A machine-rendered reading of the paper's core claim, the machinery that carries it, and where it could break.
Core claim
Chorus shows that autonomous LLM agents, each carrying a stable persona and an accumulating memory of prior turns, can produce coherent, realistic deliberation threads when their participation times are drawn from a Poisson process. When deployed on an interactive platform and scored by domain experts, the output scores high on content realism, discussion coherence, and analytical utility, establishing the framework as a practical source of large-scale deliberation data.
What carries the argument
The Chorus agentic framework, which coordinates LLM actors through behaviorally consistent personas, discussion memory, structured tool access, and a Poisson-process model for turn timing.
If this is right
- Researchers gain an on-demand supply of deliberation data without facing platform access restrictions or privacy barriers.
- The same setup can be adapted to new topics simply by changing the personas and external tools available to the agents.
- Generated threads can serve as training or test material for models that detect polarization, misinformation, or constructive discourse.
- Platform operators can use the framework to simulate discussion dynamics before deploying new moderation rules.
Where Pith is reading between the lines
- Synthetic deliberation data could let researchers run controlled experiments on how different platform designs affect conversation quality.
- If the generated data proves statistically similar to real data on measurable features such as reply depth or sentiment trajectories, it could reduce reliance on scraped social-media corpora.

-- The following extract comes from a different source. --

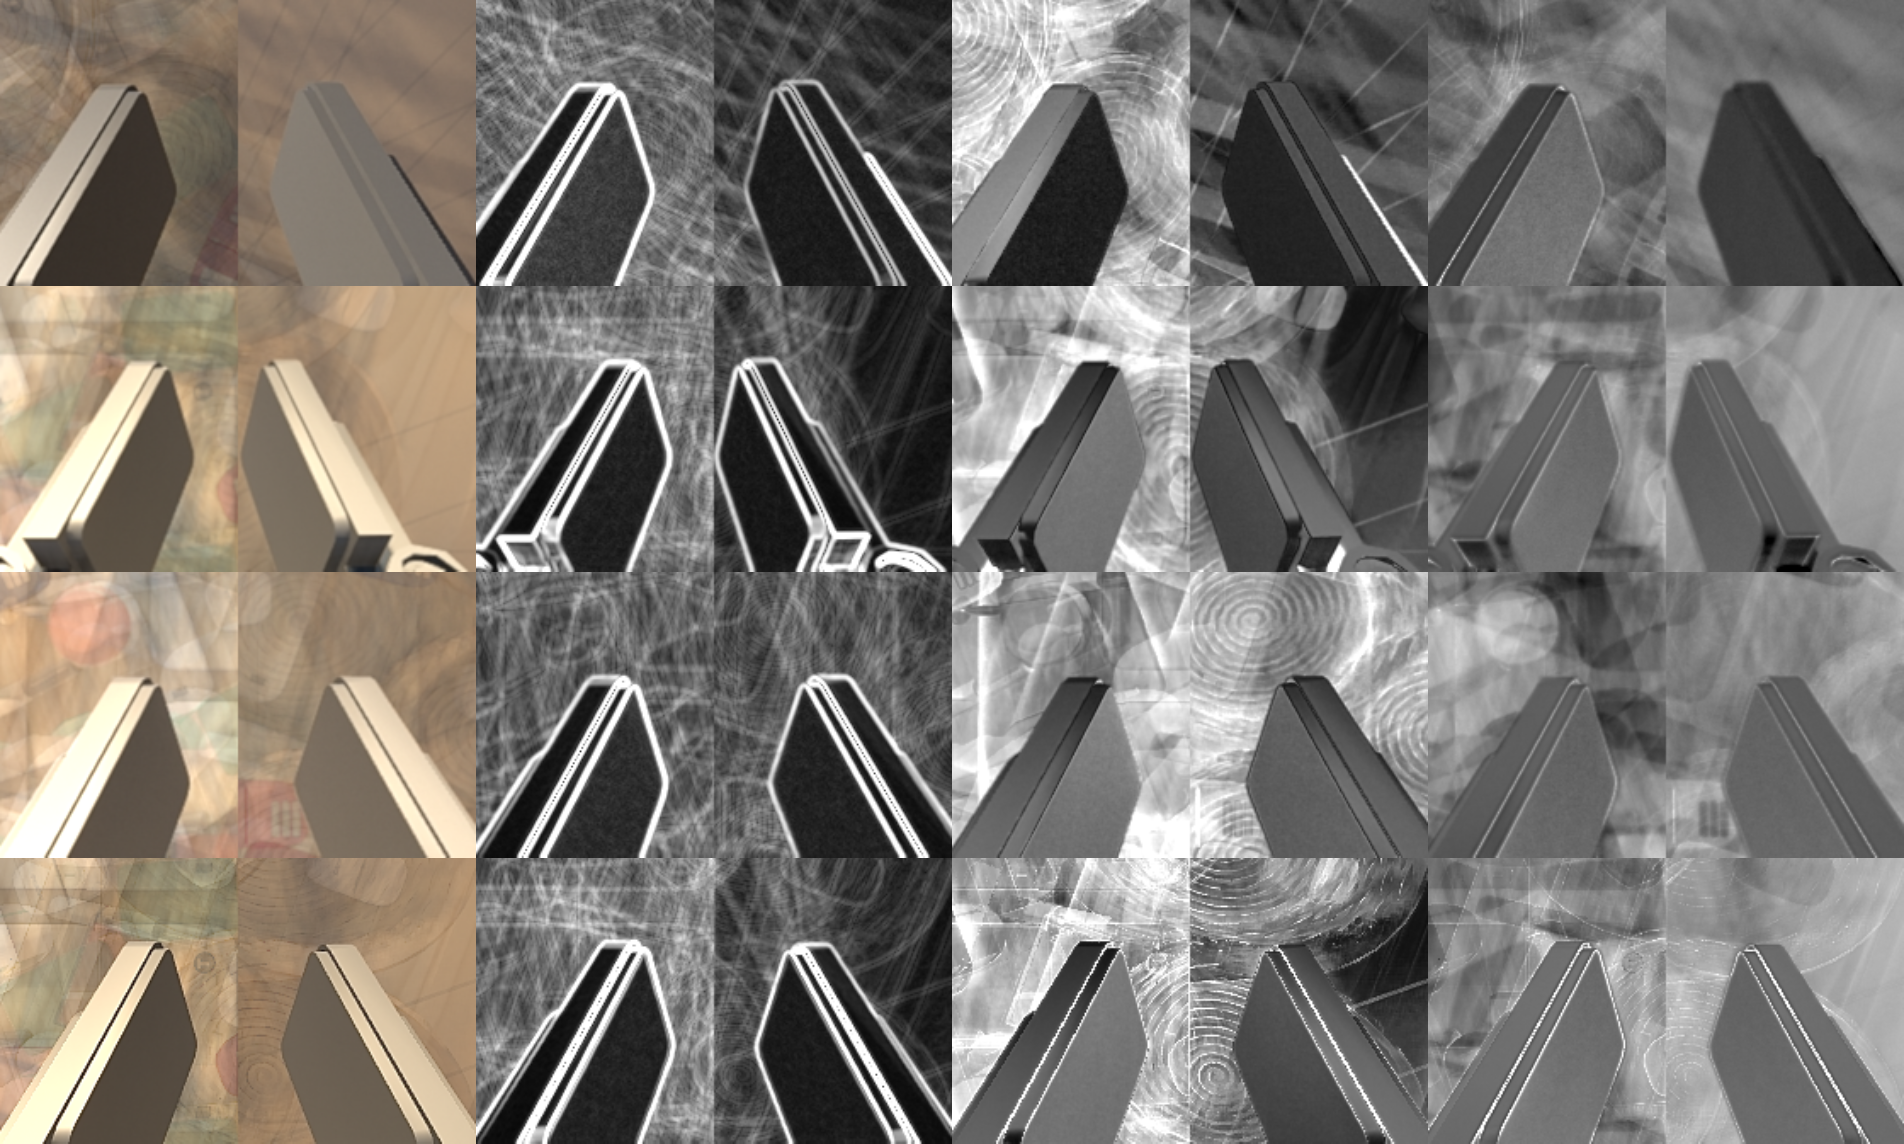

- The approach opens a route to testing hypotheses about online behavior by varying only the personas or timing parameters while holding everything else fixed.
Load-bearing premise
That language-model actors given stable personas and conversation memory, with turns timed by a Poisson process, will produce exchanges close enough to real human deliberation to be useful for analysis.
What would settle it
A direct side-by-side comparison in which experts or quantitative measures find that Chorus-generated threads differ markedly from matched real human threads in coherence, topic drift, or engagement patterns.
Figures
read the original abstract
Understanding the intricate dynamics of online discourse depends on large-scale deliberation data, a resource that remains scarce across interactive web platforms due to restrictive accessibility policies, ethical concerns and inconsistent data quality. In this paper, we propose Chorus, an agentic framework, which orchestrates LLM-powered actors with behaviorally consistent personas to generate realistic deliberation discussions. Each actor is governed by an autonomous agent equipped with memory of the evolving discussion, while participation timing is governed by a principled Poisson process-based temporal model, which approximates the heterogeneous engagement patterns of real users. The framework is further supported by structured tool usage, enabling actors to access external resources and facilitating integration with interactive web platforms. The framework was deployed on the \textsc{Deliberate} platform and evaluated by 30 expert participants across three dimensions: content realism, discussion coherence and analytical utility, confirming Chorus as a practical tool for generating high-quality deliberation data suitable for online discourse analysis
Editorial analysis
A structured set of objections, weighed in public.
Referee Report
Summary. The paper proposes CHORUS, an agentic framework that orchestrates LLM-powered actors equipped with behaviorally consistent personas, discussion memory, and a Poisson-process temporal model to generate realistic online deliberation data. The framework includes structured tool usage for external resources and platform integration; it was deployed on the Deliberate platform and evaluated by 30 expert participants on content realism, discussion coherence, and analytical utility, with the conclusion that it provides a practical tool for high-quality deliberation data suitable for online discourse analysis.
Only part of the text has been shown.